In TRF Limited Vs. Energo Engineering Projects Limited, the Supreme Court similarly held that once the named Arbitrator becomes ineligible by operation of law (in that case, the Managing Director of the respondent), he cannot nominate another person as an Arbitrator. It observed that once the identity of the Managing Director as the sole Arbitrator was lost, the power to nominate someone else as an Arbitrator was also obliterated.
The High Court held that in addition to the grounds specifically mentioned in Section 12(5) read with the Seventh Schedule, including the ground of bias, the unilateral appointment of an Arbitrator by one of the parties itself is now also considered a disqualification by ineligibility. Thus, the High Court held that even a unilateral appointment of an Arbitrator, without any further allegation of bias, renders the Arbitrator ineligible.
The High Court noted that the decisions of the Supreme Court in TRF Limited and Perkins Eastman Architects DPC have addressed challenges under Section 11(6) of the Arbitration Act. This decisions allow court to annul appointments due to procedural failures or clear violations of arbitration clause fundamentals. Despite recognizing statutory disqualification, the High Court noted that these cases did not deliberate on whether such ineligibility fundamentally undermines the entire Arbitral Proceeding and award if not raised at any stage during the process.

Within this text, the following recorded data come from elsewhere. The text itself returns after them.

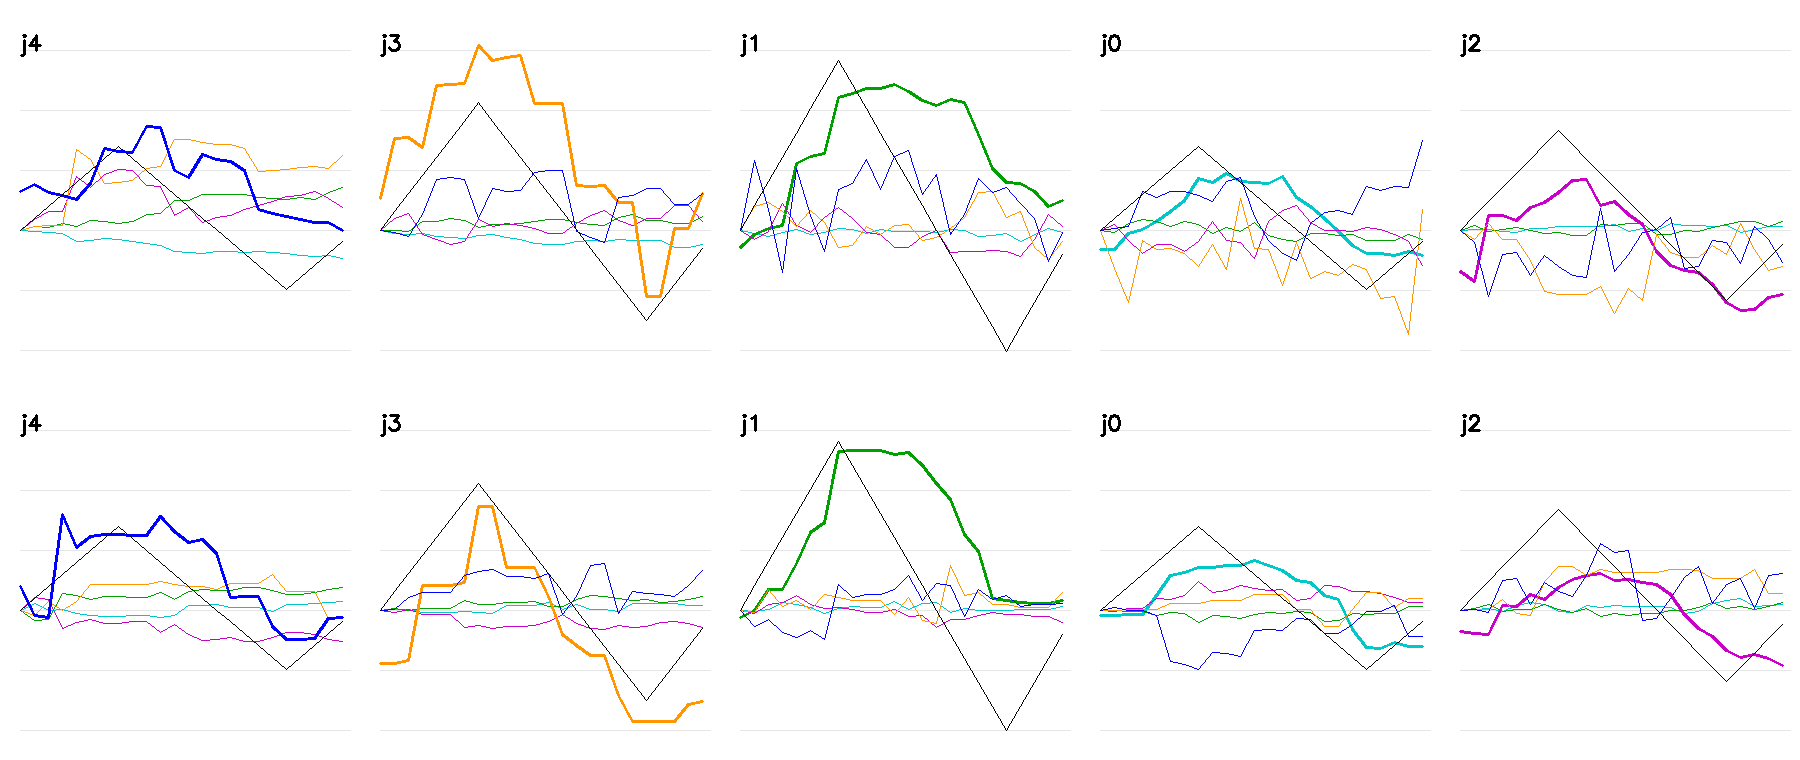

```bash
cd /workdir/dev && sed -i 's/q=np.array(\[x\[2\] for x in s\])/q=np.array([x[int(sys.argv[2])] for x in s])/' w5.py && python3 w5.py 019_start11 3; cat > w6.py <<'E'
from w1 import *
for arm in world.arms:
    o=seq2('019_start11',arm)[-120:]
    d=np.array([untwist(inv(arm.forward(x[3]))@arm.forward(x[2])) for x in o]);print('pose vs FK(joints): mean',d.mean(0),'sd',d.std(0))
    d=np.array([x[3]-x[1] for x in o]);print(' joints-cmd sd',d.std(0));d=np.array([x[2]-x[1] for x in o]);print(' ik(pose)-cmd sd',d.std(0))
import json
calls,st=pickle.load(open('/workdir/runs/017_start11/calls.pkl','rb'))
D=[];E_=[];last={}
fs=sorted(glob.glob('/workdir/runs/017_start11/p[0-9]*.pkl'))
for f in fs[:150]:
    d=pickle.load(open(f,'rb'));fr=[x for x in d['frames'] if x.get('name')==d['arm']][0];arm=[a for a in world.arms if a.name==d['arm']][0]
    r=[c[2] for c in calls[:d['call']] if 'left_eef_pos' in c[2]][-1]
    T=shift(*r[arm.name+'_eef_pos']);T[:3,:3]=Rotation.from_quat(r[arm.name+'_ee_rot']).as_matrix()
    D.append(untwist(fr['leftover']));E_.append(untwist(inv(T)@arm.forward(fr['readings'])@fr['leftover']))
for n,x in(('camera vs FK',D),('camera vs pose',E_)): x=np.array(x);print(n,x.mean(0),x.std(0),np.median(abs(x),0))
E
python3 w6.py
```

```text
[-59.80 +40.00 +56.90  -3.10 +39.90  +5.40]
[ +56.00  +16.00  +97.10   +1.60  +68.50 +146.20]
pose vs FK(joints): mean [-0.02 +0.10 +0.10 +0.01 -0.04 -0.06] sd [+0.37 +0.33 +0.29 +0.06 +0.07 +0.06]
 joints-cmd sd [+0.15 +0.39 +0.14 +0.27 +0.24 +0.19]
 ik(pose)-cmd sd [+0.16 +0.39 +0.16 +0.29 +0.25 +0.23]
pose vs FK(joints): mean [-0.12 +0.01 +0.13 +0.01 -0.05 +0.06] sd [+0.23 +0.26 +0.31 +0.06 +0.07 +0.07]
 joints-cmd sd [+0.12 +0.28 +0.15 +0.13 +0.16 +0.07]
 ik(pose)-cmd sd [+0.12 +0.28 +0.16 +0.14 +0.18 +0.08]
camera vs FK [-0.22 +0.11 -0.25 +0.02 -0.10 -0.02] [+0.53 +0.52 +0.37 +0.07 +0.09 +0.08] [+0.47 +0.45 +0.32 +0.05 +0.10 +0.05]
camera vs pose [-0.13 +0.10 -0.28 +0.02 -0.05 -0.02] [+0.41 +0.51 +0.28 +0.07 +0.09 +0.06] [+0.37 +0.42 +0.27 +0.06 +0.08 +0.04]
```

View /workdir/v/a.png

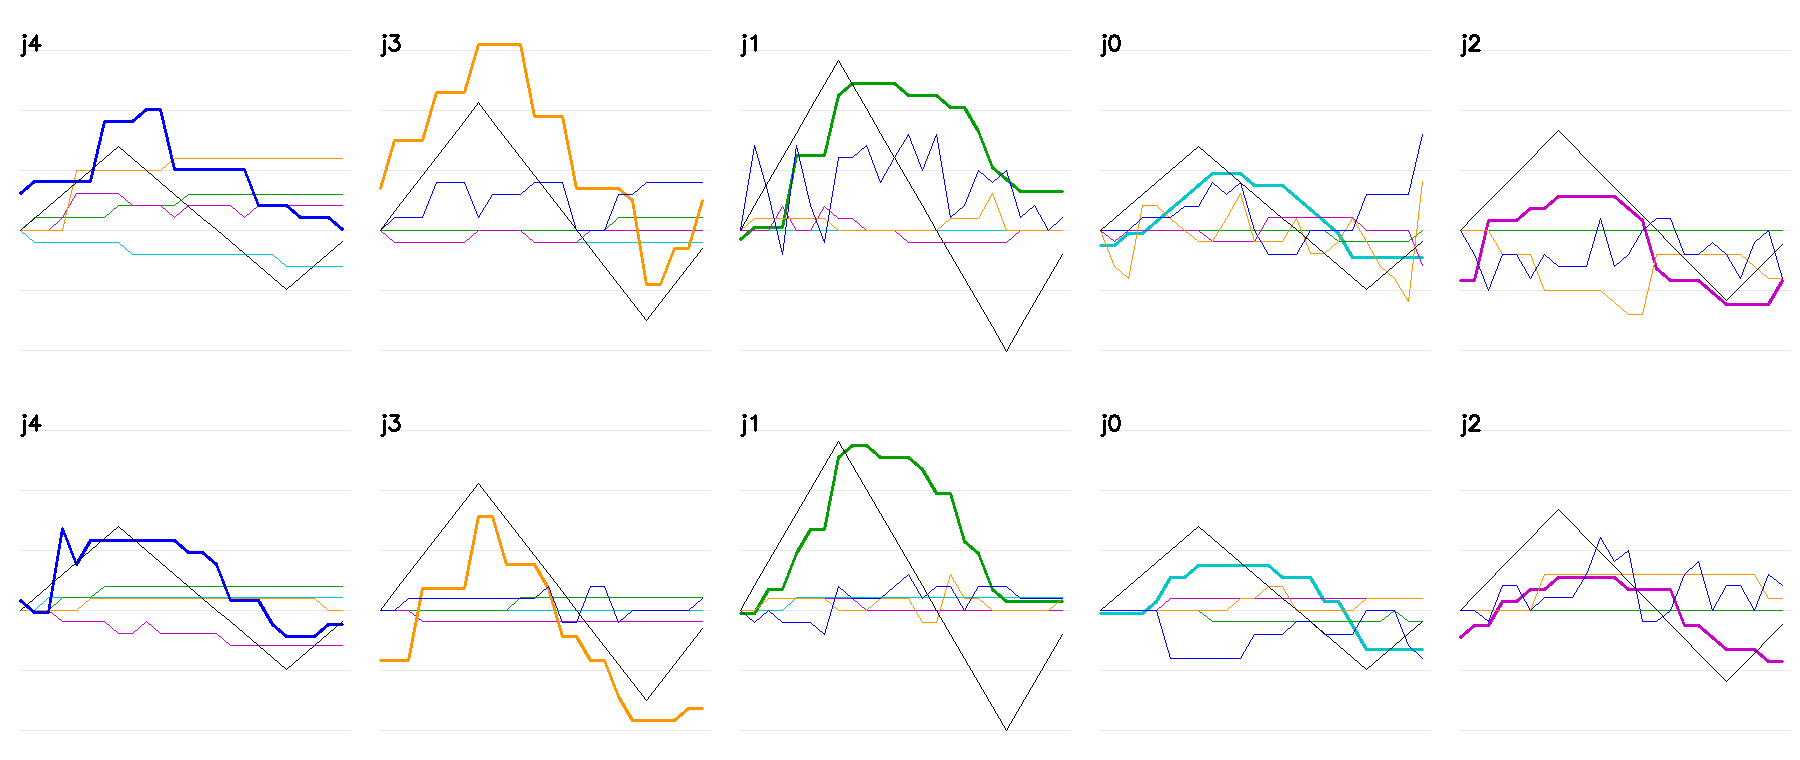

Under Section 12(5) of the Arbitration Act, the High Court noted that the parties have the option to waive ineligibility post-dispute through written agreement. It held that this implies that such disqualification is not an absolute impediment. The bench held that this provision's inclusion of a waiver suggests that ineligibility does not inherently invalidate the jurisdiction assumed by the Arbitrator at the outset, nor does it nullify the subsequent award if waived appropriately.
The bench held that:
“…in view of the provision of waivability under the proviso to Section 12(5), the bar of ineligibility partakes of a character of not being an absolute bar which would hit at the root of the very assumption of jurisdiction at the inception, rendering the award a nullity.”
Therefore, the High Court held that despite the disqualification arising from unilateral appointment falling under Section 12(5), it does not rise to the level of an inherent lack of jurisdiction that would render the entire Arbitral Proceeding and consequential award null and void ab initio.
Consequently, the High Court dismissed the petition.
Case Title: Kotak Mahindra Bank Limited Vs Shalibhadra Cottrade Pvt. Ltd. And Ors.
Case Number: Execution Case No. 193 2019
Advocate for the Petitioner: Mr. Ritoban Sarkar, Adv. Ms. Shrayashee Das, Adv. Mr. Rohan Kumar Thakur, Adv. Mr. Paritosh Sinha, Adv.
Advocate for the Respondent: Mr. Reetobroto Kumar Mitra, Adv. Mr. Aditya Kanodia, Adv. Ms. Shreya Trivedi, Adv.